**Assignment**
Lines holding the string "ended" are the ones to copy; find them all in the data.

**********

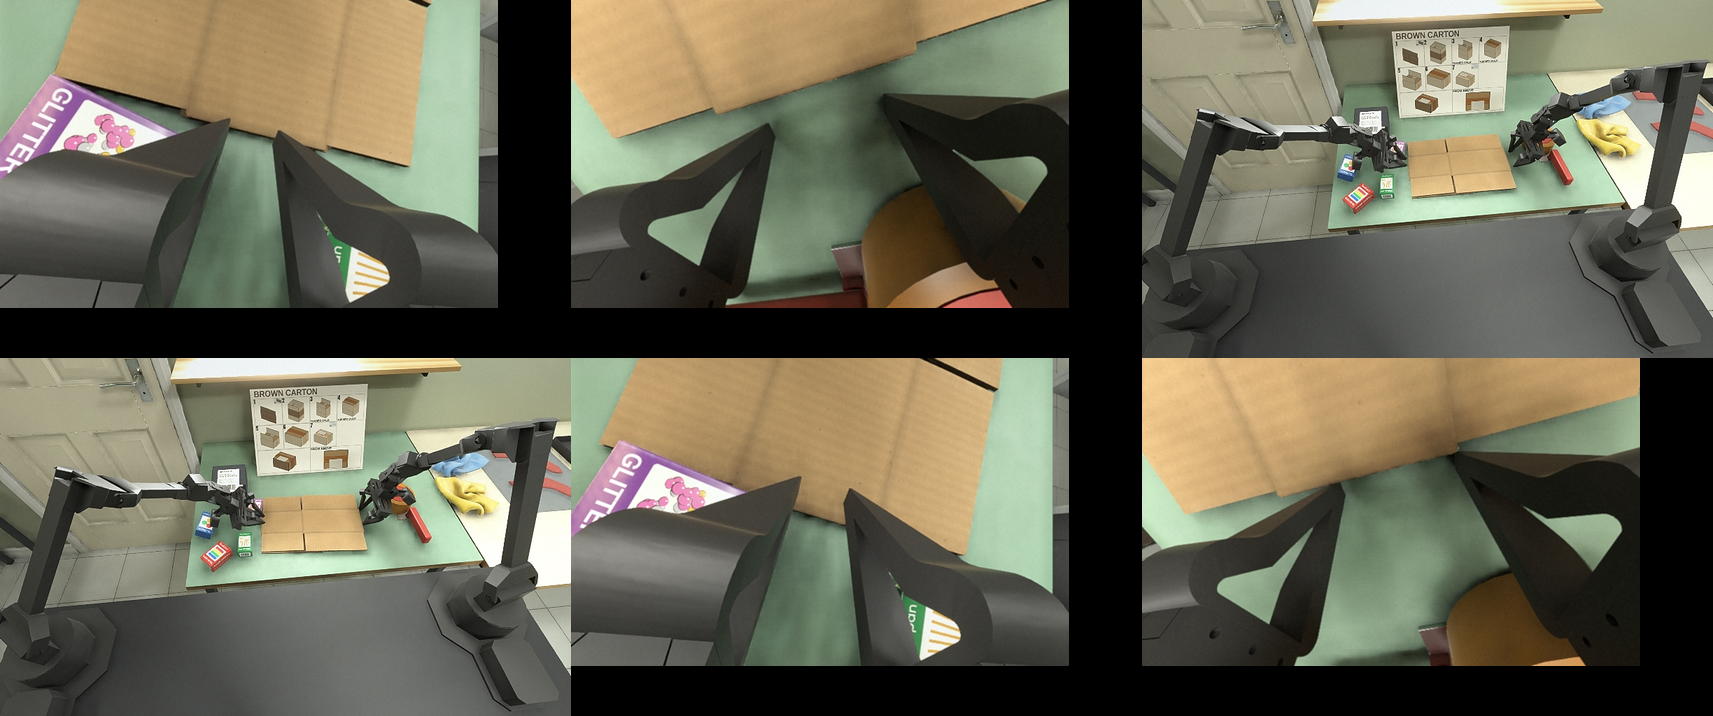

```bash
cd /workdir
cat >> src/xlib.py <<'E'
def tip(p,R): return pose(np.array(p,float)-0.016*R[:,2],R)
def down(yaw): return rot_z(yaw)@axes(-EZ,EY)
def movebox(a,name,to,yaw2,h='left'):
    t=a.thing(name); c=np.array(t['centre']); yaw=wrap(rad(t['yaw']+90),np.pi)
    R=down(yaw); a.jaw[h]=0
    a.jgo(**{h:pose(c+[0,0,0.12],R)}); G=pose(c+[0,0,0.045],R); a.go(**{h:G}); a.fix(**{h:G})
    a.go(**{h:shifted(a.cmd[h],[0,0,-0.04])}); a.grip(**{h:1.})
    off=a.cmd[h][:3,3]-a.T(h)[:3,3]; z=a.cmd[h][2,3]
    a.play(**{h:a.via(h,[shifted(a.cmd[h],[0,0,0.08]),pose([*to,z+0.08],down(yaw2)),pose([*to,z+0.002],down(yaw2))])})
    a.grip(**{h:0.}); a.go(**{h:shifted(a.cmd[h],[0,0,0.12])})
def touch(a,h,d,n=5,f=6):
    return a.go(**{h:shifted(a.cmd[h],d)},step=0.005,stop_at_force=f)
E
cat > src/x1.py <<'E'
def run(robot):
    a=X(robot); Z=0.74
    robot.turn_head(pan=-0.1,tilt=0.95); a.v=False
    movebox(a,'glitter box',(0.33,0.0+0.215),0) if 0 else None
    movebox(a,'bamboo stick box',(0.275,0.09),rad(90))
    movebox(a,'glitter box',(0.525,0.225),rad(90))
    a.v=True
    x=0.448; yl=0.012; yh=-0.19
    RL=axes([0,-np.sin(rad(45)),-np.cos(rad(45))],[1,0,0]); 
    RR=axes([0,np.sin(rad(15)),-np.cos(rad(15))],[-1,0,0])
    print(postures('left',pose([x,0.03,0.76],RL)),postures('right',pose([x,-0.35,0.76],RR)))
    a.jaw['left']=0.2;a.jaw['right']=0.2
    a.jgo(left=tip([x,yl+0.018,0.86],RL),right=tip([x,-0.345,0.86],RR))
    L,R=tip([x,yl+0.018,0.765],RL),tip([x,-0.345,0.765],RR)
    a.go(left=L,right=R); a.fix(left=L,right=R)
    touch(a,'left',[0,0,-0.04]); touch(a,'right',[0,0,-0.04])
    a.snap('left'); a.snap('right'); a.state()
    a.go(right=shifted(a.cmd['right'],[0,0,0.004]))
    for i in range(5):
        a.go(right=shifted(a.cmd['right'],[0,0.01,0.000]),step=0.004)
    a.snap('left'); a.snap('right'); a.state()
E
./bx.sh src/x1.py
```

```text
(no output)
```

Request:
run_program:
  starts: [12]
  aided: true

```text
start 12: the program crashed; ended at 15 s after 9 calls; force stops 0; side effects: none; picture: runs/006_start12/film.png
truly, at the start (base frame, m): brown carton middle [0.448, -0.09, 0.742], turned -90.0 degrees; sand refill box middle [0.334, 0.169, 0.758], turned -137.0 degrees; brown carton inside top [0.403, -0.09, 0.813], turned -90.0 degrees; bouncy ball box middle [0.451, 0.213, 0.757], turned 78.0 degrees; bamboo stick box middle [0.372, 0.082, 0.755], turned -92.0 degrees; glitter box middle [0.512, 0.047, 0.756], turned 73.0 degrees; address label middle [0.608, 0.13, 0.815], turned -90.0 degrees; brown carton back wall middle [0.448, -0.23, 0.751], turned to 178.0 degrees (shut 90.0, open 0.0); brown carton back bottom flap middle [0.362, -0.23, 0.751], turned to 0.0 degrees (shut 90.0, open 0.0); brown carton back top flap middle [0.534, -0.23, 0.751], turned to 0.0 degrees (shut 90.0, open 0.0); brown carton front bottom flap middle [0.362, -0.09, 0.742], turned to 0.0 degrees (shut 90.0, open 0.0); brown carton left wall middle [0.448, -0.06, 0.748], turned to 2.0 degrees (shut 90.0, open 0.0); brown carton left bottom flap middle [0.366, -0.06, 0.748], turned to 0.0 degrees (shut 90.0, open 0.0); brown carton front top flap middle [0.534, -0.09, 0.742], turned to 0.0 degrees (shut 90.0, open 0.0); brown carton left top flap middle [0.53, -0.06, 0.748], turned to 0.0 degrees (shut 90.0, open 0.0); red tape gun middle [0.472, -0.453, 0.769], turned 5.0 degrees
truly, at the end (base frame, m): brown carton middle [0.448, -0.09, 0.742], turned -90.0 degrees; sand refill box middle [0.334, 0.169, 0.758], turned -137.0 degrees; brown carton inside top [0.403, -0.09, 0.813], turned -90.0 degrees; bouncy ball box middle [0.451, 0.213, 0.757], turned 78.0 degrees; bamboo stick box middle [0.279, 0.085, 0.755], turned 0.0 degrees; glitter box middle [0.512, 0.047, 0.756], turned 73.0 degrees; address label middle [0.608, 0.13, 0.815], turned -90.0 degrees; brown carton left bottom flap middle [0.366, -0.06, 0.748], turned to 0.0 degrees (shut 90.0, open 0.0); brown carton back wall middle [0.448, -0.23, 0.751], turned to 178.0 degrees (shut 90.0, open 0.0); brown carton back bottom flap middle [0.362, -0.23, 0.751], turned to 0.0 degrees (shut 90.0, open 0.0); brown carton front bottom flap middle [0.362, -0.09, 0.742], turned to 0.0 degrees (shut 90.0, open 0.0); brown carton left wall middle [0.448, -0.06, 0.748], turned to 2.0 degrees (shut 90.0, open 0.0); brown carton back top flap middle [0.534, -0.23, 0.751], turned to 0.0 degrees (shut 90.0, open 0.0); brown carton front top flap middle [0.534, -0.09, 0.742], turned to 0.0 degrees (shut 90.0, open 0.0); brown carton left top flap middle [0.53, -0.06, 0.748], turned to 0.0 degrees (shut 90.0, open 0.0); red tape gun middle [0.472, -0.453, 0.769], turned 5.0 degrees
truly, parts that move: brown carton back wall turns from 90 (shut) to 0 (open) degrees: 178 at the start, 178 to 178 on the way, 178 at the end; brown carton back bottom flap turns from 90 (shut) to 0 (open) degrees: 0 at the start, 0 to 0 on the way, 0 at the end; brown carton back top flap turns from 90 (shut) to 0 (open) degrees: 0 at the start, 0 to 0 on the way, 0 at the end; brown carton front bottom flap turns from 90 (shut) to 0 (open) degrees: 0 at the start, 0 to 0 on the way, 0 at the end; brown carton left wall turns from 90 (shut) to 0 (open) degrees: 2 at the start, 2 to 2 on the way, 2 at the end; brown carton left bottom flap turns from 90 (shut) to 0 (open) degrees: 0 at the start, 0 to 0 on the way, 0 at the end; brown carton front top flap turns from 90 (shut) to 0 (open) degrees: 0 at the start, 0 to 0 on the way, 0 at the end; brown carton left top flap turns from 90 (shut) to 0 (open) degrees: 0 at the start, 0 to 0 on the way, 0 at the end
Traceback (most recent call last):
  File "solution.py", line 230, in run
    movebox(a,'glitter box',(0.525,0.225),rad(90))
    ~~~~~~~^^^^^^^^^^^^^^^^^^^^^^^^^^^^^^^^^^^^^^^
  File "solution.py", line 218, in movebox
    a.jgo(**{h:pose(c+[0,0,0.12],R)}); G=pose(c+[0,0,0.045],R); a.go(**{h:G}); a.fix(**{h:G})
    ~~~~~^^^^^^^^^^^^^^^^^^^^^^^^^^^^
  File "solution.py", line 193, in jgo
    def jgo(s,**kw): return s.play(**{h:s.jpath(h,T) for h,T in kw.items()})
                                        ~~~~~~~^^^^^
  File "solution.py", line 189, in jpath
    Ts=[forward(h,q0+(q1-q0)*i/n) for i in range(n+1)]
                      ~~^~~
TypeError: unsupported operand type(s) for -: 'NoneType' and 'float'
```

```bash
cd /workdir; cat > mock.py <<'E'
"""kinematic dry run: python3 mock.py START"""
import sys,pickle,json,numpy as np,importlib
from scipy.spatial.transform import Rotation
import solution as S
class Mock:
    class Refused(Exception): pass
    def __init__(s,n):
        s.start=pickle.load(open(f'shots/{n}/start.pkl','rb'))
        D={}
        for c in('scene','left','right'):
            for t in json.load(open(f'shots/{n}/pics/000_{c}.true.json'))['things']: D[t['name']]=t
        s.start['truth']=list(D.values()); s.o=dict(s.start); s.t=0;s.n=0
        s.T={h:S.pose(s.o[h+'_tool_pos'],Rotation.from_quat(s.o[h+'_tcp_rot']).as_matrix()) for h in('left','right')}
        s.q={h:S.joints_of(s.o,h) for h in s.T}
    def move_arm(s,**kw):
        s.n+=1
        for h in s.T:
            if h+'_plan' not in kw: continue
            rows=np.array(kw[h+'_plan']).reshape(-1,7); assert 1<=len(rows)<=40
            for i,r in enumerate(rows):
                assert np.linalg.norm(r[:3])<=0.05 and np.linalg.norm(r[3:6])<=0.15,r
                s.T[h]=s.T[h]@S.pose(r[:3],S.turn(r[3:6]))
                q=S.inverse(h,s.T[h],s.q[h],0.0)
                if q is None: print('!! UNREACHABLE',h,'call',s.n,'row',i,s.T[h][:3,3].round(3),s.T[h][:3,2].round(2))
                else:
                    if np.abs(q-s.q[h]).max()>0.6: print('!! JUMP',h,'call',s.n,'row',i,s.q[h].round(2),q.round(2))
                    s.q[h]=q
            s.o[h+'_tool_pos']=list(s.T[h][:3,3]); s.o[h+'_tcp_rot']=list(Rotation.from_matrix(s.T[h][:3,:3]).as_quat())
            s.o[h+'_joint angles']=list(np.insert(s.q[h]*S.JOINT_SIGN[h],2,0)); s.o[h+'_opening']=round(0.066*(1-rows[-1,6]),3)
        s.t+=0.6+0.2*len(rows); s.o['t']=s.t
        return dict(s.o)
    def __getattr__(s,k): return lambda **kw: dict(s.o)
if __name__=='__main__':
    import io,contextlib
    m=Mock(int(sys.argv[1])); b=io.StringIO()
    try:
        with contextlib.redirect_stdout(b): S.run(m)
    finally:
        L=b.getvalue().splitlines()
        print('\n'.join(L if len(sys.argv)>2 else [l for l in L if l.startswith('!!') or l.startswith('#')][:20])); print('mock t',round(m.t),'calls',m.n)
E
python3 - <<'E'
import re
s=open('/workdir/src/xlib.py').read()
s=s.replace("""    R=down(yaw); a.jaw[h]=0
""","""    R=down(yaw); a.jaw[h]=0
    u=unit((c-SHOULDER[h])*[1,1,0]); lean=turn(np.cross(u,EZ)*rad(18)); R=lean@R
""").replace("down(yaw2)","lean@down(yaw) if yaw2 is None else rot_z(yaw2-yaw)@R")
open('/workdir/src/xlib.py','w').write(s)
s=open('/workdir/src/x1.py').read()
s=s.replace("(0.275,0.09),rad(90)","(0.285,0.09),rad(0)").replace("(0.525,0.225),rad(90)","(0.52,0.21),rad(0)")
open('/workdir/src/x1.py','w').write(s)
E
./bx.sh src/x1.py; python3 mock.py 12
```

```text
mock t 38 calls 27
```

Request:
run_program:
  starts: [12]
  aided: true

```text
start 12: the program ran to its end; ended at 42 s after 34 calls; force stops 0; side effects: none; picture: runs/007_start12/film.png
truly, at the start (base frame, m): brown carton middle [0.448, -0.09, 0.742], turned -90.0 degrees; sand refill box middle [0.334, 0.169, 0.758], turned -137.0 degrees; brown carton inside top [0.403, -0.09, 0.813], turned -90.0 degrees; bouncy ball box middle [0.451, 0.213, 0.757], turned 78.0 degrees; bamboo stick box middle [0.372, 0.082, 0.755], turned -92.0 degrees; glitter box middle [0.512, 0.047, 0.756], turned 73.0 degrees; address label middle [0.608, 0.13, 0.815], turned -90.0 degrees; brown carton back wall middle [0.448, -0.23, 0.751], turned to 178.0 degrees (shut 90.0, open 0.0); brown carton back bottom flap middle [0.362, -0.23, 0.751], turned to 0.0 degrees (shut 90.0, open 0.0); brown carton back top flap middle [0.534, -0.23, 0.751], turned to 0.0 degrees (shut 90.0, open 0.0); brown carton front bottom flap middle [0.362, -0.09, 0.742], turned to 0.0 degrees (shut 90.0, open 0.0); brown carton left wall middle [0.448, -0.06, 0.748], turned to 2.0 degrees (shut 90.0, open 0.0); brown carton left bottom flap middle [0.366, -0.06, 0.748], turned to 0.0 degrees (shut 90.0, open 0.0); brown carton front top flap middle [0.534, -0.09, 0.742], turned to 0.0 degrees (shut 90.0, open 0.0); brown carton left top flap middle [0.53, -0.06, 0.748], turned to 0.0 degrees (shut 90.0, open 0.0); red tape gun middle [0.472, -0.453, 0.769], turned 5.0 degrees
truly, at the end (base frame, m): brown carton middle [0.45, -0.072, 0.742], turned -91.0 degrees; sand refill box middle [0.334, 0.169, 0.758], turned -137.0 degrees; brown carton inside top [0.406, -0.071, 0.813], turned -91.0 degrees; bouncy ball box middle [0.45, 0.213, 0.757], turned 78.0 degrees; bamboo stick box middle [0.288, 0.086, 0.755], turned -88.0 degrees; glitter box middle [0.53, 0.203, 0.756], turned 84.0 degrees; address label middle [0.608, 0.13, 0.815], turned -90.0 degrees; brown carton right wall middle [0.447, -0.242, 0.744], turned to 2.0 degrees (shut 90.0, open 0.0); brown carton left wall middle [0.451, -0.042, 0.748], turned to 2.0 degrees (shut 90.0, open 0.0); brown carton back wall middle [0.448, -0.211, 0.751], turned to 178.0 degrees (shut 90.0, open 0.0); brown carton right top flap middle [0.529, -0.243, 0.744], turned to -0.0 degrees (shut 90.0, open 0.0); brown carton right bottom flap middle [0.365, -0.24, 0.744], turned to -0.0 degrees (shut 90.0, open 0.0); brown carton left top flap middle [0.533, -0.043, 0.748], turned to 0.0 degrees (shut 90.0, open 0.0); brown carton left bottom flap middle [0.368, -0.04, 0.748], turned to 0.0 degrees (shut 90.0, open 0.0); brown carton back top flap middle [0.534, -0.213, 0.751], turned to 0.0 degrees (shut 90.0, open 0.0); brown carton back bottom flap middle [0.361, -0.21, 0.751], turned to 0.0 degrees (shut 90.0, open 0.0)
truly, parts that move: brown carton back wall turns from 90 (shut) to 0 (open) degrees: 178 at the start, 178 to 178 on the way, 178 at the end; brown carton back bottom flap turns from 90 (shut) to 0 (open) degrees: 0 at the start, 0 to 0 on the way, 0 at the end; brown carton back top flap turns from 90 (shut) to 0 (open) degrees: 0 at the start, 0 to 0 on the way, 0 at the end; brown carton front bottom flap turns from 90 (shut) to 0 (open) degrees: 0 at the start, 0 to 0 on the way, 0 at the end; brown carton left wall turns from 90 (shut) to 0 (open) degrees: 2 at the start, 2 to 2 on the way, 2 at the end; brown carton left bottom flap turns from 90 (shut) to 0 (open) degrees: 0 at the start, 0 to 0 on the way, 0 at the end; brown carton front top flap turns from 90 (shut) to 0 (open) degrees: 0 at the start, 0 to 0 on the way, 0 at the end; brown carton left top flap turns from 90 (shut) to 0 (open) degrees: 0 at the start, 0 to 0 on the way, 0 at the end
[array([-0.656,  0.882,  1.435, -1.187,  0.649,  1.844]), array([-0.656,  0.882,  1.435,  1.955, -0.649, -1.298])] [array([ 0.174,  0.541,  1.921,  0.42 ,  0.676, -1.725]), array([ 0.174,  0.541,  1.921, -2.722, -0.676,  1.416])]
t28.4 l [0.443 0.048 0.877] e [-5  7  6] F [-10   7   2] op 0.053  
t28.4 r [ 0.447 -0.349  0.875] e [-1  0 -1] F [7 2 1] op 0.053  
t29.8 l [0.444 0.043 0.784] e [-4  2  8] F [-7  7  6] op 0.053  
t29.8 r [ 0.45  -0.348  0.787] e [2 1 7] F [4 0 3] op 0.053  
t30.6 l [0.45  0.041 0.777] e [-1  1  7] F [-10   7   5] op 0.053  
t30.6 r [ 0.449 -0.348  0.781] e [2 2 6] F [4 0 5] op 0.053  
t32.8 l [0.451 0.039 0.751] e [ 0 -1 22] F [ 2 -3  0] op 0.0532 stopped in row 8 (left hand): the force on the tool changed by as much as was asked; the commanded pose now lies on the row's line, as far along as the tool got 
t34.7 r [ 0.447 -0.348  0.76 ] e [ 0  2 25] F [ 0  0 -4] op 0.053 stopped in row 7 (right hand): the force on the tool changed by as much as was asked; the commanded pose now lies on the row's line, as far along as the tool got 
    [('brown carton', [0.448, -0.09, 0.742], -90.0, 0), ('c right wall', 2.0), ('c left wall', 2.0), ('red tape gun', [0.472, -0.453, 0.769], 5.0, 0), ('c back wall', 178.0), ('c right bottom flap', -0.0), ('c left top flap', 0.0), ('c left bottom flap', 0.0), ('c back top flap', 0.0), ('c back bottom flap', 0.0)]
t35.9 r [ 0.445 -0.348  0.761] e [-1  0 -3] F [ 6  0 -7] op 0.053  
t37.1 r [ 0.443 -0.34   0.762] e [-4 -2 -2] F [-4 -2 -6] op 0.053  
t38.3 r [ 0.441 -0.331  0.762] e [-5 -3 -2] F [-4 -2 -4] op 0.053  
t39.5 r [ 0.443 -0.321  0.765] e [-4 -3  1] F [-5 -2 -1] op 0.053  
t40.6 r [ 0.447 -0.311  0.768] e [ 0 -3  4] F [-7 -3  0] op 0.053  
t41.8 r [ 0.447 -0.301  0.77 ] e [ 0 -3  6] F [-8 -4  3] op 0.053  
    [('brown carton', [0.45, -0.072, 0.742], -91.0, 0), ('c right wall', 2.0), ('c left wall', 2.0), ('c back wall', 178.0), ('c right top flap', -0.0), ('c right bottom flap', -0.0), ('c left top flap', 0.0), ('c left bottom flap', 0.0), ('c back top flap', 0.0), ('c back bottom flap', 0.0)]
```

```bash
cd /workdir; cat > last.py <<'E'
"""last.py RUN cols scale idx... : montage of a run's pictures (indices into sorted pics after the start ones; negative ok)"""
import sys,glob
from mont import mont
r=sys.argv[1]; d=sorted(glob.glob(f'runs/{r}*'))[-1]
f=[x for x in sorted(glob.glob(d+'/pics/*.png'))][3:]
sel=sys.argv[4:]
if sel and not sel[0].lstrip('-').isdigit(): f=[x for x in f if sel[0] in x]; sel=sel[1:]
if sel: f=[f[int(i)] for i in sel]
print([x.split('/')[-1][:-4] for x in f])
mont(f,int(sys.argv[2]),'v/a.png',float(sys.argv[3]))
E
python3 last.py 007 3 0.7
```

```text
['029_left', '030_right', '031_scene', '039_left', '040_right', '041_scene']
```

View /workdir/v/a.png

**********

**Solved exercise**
start 12: the program crashed; ended at 15 s after 9 calls; force stops 0; side effects: none; picture: runs/006_start12/film.png
start 12: the program ran to its end; ended at 42 s after 34 calls; force stops 0; side effects: none; picture: runs/007_start12/film.png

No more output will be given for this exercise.